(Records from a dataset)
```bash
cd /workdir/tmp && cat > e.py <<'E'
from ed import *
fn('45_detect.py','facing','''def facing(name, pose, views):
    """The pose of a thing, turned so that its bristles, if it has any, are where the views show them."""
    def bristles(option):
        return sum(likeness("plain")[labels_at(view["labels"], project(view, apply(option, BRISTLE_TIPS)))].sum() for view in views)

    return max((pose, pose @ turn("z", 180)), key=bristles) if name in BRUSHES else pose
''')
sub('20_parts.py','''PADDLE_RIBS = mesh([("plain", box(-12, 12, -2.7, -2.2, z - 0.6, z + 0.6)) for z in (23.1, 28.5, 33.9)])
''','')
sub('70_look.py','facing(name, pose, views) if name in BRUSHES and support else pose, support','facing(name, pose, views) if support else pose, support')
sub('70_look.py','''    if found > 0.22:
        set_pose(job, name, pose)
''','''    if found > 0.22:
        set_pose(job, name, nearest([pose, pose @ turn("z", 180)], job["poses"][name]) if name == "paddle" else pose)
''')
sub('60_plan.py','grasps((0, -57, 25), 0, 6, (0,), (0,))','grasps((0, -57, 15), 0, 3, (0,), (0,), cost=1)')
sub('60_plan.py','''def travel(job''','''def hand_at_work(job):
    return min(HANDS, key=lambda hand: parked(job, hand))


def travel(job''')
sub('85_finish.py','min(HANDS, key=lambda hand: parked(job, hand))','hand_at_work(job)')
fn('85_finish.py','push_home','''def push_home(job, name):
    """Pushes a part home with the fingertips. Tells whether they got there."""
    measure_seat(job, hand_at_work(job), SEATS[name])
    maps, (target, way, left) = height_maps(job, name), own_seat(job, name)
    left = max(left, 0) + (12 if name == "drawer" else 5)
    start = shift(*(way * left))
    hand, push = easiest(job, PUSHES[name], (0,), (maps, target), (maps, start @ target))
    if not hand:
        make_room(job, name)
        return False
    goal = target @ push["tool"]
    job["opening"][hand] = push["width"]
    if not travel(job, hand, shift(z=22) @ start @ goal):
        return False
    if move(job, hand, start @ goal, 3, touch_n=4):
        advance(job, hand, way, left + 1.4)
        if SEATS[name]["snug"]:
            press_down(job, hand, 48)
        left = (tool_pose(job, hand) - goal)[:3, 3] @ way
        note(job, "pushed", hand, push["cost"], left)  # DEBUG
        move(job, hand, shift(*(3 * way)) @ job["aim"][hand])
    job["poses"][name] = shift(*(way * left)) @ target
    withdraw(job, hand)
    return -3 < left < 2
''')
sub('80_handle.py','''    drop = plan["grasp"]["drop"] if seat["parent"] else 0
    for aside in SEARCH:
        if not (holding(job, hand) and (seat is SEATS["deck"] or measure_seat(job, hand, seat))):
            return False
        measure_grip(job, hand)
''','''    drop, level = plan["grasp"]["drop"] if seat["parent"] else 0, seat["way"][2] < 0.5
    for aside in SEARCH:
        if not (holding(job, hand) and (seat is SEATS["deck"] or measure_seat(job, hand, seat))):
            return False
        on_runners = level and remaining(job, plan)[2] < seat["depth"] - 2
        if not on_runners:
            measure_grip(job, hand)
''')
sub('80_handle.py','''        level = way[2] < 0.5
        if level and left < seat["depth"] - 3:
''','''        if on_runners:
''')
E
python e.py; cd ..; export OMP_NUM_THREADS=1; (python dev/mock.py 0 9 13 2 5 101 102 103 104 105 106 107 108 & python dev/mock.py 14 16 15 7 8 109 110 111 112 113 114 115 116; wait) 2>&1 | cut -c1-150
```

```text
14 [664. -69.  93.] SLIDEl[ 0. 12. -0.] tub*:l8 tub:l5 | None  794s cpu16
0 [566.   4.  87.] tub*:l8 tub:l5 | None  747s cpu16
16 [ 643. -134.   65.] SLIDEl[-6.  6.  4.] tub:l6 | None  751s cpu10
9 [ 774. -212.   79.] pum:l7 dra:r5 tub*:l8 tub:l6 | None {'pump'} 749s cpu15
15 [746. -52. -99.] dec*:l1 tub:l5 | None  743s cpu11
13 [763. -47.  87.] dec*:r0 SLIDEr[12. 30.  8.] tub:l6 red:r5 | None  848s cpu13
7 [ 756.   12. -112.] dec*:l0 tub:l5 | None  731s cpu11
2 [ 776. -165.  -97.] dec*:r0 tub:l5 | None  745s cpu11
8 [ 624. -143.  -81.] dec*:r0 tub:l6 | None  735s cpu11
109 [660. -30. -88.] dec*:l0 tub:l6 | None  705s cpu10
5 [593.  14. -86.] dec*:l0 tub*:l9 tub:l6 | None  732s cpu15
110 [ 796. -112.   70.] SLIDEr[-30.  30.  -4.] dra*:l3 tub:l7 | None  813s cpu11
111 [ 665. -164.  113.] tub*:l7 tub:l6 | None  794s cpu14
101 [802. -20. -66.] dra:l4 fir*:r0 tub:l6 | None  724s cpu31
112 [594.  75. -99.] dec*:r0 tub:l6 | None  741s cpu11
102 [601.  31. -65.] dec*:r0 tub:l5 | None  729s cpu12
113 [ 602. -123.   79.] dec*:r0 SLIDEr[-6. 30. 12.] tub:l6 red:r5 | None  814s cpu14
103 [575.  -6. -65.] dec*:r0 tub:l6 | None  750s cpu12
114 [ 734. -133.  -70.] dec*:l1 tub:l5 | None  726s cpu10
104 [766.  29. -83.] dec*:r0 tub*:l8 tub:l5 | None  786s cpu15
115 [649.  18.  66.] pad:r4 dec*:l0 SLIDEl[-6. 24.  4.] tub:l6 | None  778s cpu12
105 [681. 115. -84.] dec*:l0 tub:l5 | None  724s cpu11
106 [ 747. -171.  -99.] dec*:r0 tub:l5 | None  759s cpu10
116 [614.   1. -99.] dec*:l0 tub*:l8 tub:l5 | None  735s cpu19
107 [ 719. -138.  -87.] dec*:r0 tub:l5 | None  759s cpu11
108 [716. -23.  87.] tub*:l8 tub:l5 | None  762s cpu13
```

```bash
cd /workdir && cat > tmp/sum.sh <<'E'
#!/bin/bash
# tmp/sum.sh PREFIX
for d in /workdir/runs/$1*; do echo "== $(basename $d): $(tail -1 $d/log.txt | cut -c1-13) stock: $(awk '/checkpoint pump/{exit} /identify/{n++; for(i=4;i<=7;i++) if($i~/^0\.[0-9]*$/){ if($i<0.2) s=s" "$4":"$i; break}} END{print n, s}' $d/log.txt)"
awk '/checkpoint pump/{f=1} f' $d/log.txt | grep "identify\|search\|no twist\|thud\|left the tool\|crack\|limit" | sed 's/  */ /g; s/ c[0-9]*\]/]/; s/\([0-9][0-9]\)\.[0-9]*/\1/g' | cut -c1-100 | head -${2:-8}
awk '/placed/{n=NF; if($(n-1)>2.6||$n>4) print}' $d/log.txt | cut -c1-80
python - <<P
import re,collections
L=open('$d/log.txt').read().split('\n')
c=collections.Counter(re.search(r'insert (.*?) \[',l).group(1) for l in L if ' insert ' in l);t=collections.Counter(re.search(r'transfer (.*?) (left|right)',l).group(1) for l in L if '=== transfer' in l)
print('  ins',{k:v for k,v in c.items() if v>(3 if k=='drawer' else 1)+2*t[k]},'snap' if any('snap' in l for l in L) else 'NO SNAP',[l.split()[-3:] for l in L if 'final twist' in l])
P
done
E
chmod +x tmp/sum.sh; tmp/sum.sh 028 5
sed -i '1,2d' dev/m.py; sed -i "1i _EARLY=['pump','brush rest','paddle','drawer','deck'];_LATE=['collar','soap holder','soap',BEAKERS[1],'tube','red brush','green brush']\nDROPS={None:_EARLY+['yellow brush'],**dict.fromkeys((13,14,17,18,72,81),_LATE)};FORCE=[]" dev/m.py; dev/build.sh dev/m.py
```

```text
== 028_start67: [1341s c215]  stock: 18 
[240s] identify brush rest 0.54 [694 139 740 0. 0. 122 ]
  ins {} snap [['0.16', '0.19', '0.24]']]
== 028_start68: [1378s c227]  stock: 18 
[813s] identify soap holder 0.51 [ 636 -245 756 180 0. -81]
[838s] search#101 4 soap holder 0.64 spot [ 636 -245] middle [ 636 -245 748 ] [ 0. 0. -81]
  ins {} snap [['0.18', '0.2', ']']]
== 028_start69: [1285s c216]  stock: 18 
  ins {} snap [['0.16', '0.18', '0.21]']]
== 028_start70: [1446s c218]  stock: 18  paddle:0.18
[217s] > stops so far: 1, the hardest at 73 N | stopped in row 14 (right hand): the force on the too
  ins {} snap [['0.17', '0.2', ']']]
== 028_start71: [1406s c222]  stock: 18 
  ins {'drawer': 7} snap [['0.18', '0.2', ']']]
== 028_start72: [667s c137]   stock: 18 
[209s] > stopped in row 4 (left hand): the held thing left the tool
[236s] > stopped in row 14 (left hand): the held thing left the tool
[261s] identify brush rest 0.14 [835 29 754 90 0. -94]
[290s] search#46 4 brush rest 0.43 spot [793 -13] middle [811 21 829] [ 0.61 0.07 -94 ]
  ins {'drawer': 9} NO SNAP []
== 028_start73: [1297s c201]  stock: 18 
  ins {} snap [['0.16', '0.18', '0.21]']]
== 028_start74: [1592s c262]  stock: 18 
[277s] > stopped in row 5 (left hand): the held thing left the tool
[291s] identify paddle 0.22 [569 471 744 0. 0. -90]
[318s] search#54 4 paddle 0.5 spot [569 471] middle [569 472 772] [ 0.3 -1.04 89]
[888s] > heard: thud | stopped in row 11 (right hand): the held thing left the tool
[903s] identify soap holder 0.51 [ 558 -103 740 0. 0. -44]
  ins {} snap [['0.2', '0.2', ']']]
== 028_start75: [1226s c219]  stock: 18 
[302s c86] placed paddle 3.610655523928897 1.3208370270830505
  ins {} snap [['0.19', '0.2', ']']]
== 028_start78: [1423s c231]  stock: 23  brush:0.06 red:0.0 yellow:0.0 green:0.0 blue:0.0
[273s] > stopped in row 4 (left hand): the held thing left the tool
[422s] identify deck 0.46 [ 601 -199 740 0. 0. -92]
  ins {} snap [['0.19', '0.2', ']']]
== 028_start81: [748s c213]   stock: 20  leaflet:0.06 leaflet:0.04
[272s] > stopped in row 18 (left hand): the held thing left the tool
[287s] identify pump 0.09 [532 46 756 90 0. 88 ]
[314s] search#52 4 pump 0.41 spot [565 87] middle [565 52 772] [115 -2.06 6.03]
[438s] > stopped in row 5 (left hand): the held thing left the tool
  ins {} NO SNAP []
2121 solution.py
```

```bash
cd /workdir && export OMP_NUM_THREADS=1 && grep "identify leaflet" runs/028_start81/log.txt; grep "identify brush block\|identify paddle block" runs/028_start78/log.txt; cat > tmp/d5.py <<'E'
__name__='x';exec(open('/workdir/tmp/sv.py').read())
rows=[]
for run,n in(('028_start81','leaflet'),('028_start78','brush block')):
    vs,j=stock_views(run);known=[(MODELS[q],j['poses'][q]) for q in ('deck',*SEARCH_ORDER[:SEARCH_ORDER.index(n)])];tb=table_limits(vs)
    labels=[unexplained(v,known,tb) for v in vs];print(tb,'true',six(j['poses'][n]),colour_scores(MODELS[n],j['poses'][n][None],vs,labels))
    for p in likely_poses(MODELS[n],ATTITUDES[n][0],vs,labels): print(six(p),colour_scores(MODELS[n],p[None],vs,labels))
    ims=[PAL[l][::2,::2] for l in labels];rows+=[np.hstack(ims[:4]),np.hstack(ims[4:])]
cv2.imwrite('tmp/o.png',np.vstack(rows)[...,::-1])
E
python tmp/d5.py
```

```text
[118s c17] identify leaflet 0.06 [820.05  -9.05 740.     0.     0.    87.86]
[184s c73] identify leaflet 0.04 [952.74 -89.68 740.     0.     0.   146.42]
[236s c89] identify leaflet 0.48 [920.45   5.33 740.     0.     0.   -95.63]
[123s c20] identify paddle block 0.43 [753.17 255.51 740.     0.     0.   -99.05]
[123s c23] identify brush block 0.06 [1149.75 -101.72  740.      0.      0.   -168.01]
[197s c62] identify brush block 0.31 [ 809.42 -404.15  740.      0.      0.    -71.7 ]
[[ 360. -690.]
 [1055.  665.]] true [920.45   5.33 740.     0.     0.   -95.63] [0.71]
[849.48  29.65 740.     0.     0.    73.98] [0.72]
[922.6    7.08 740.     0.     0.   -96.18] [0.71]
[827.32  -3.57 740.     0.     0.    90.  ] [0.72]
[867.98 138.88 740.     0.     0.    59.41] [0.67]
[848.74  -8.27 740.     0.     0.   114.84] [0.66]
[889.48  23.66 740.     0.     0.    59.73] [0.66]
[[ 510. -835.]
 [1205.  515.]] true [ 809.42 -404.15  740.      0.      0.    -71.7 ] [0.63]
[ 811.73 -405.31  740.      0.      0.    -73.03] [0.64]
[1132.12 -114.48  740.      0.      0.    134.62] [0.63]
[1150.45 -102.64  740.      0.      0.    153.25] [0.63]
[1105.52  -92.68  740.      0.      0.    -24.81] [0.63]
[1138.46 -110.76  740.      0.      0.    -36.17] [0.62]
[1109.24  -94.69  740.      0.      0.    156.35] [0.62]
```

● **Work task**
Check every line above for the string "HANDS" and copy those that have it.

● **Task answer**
    return min(HANDS, key=lambda hand: parked(job, hand))
sub('85_finish.py','min(HANDS, key=lambda hand: parked(job, hand))','hand_at_work(job)')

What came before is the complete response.